Two years ago, I did something objectively ignorant. At the 2016 Barber Vintage Festival, I purchased a 1970 CB350 for $93. The wretched condition of this bike cannot be overstated; every single piece was rusted, the engine seized. It was truly pitiful. I pushed it through the swap meet to unshrouded laughter and cries of “There’s one born every minute!” A kind swap meet vendor apparently took pity on me and flagged me over to his booth where he injected fresh air into the flat, dry-rotted tires. To the amazement of both him and myself, the tires held air. Things were looking up. I schlepped the bike about a quarter of a mile under the scorching Alabama sun back to the Motorcycle Classics booth where I endured two more days of ridicule from my colleagues. I took the bike, now affectionately dubbed both “Sea Beast” and “The Six Million Dollar Motorcycle,” to its new home in Kansas.

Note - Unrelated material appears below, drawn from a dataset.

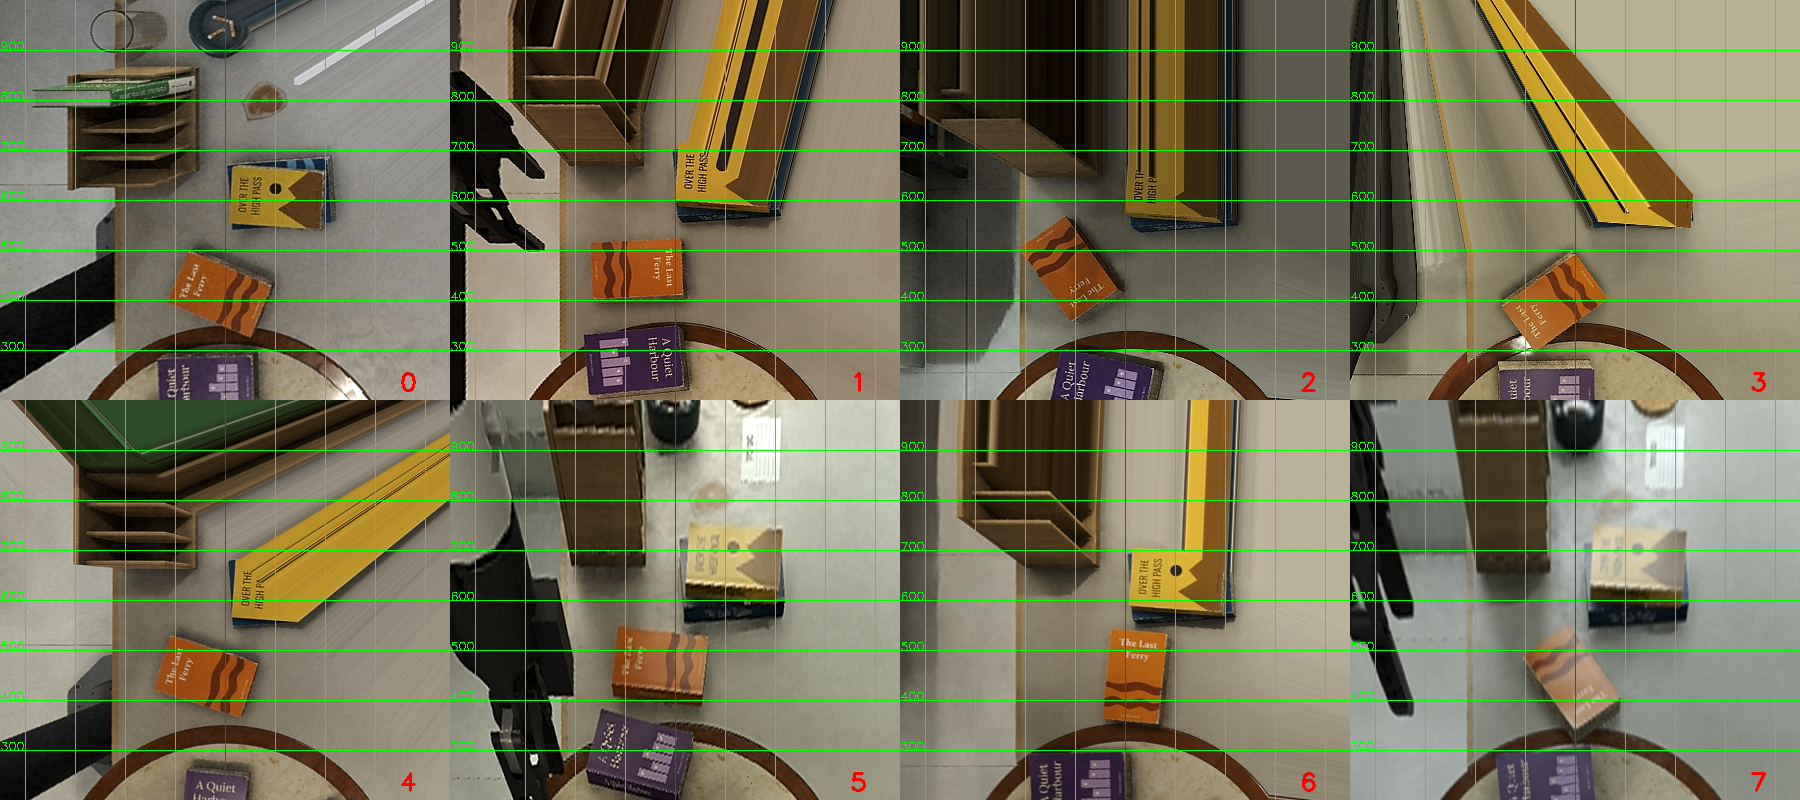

Four months later, I made yet another objectively ignorant decision, bringing home two more early-Seventies CB350s. While I was showing off my $93 Honda at Barber, Brady Ingelse of Retrospeed said, “Oh, cool bike. I’ve got a couple of those in a trailer behind the shop. Next time you’re in Wisconsin, I’ll give you one.” Lo and behold, February of 2017 found me visiting Milwaukee for work, so I drove the Motorcycle Classics Dodge turbo diesel with the intention of dragging home another bike. At Retrospeed, Brady said all things CB350 had been loaded into a van in the parking lot and he would send one of his guys out to help me transfer them into my truck. Wait, them? “Yeah,” Brady said, “there are two of them out there and you have to take both of them or you can’t have any of it.”

Two bikes it is. Despite one of the bikes having actually been registered in the State of Wisconsin in the last three years, neither was in much better condition than the first. Both engines were seized, and the front end of one had been robbed of its forks, wheel and handlebars to further someone else’s project. With both “bikes” loaded into the truck, I made the roughly 650-mile journey back to Kansas. Over the course of the next 24 months, I worked at a hobbyist’s pace, deconstructing all the bikes and taking stock of useable parts with the loose objective of combining them into a running motorcycle.

Last month, I made yet another objectively ignorant decision. On Sunday, Jan. 6, 2019, AHRMA announced the 2019 race schedule. A road race at Heartland Motorsports Park in Topeka — no more than 5 miles from our office — was added to the year’s events. Despite having no race bike, no race experience, intermediate mechanical aptitude and irrefutably questionable judgement, I proclaimed, “I’m gonna race!” And with that proclamation, the challenge was born.

With just under six months until race day, I began taking stock; I have a frame, painted, and an engine, 90 percent rebuilt. I have two roadworthy rims, deconstructed. I have the arrogance of the uninitiated, and I have the will to see this pile of rusty parts become a race bike, if for no other reason than to stick it to that guy in the swap meet who shouted “There’s one born every minute!”